Das schoenste Geschenk
bückte sich, um ihre Stiefel aufzuheben. Als sie sicher war, ihm in die Augen schauen zu können, blickte sie auf. »Du kommst nicht mit?« Es war eigentlich keine Frage, sondern eine Feststellung. Sharon hatte seine veränderte Haltung sehr deutlich gespürt.
»Nein.« Sein Ton war wieder kühl, obwohl er sie unvermindert begehrte. »Ich gehe mich umziehen und komme dann zurück, um mit der Arbeit an der Veranda anzufangen.«
Sharon hatte damit gerechnet, von ihm verletzt zu werden. Doch sie hatte nicht geglaubt, dass es so bald geschehen würde. Die Zurückweisung schmerzte sie. »In Ordnung. Wahrscheinlich werde ich nicht zu Hause sein. Aber lass dich deshalb nicht von der Arbeit abhalten.«
Victor spürte, dass er sie verletzt hatte. Und doch schaute sie ihm direkt in die Augen und sprach ruhig und gefasst. Mit Beschuldigungen hätte er fertig werden können. Stattdessen war er total verwirrt. Es war das erste Mal seit vielen Jahren, dass ihn eine Frau aus der Fassung gebracht hatte.
»Du weißt, was passieren würde, wenn ich jetzt mit dir hineinkäme.« Seine Worte klangen rau und ungeduldig. Am liebsten hätte er sie bei den Schultern gepackt und geschüttelt.
»Ja.«
»Willst du das etwa?«
Sharon schwieg einen Moment. Dann lächelte sie. Doch ihre Augen blieben ernst. »Ich weiß nur, dass du es nicht willst«, sagte sie ruhig. Sie wandte sich ab, um zum Haus zurückzugehen. Aber Victor fasste sie am Arm und drehte sie zu sich herum. Plötzlich war er wütend auf sie.

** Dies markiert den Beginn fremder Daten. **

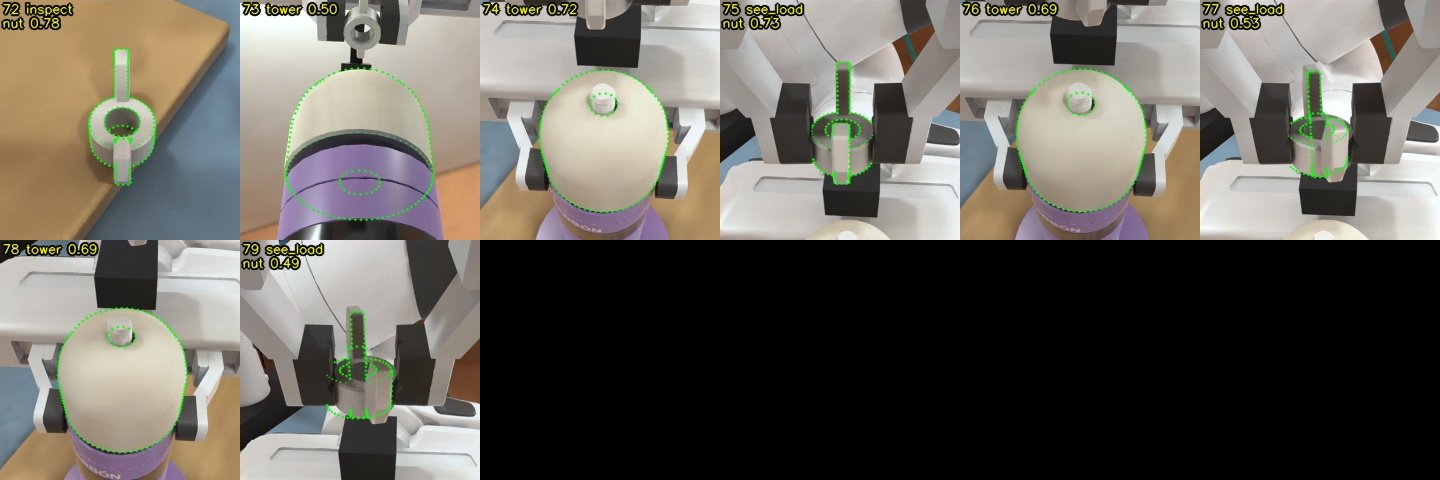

»Sharon! Glaubst du etwa, ich begehre dich nicht?«
»Du willst mich aber nicht begehren«, gab sie ruhig zurück. »Darin liegt das Problem.«
»Das kann dir doch egal sein«, sagte er ungeduldig. Dass sie so ruhig blieb, machte ihn verrückt. Er schüttelte sie leicht. Wie konnte sie ihn mit diesen großen tiefgründigen Augen so gelassen ansehen, wenn sie ihm noch vor wenigen Minuten den Kopf verdreht hatte? »Du weißt genau, dass ich dich beinahe auf dem nassen Gras genommen hätte. Reicht es dir nicht, dass du mich so weit treiben konntest? Was willst du noch?«
Sie blickte ihm forschend in die Augen. »Ich habe dich dazu getrieben?«, wiederholte sie ruhig. »Siehst du es wirklich so?«
Er ertrug den Konflikt in seinem Innern nicht. Am liebsten wäre er davongelaufen. »Ja«, sagte er verbittert. »Wie sollte ich es sonst sehen?«
»Ja, wie sonst?«, erwiderte sie mit zitternder Stimme. Sie lachte bitter. »Für manche Frauen wäre das wahrscheinlich ein Kompliment. Aber wie du bereits sagtest: Ich bin eine seltsame Frau.« Seufzend schaute sie ihn an. »Du hast jedes Gefühl in dir abgetötet, Victor. Und das zehrt an dir.«
»Was weißt du schon?«, schleuderte er ihr entgegen. Dass sie die Wahrheit gesprochen hatte, brachte ihn nur noch mehr gegen sie auf.
»Du bist nicht annähernd so hart und kalt, wie du glaubst«, erklärte Sharon ruhig.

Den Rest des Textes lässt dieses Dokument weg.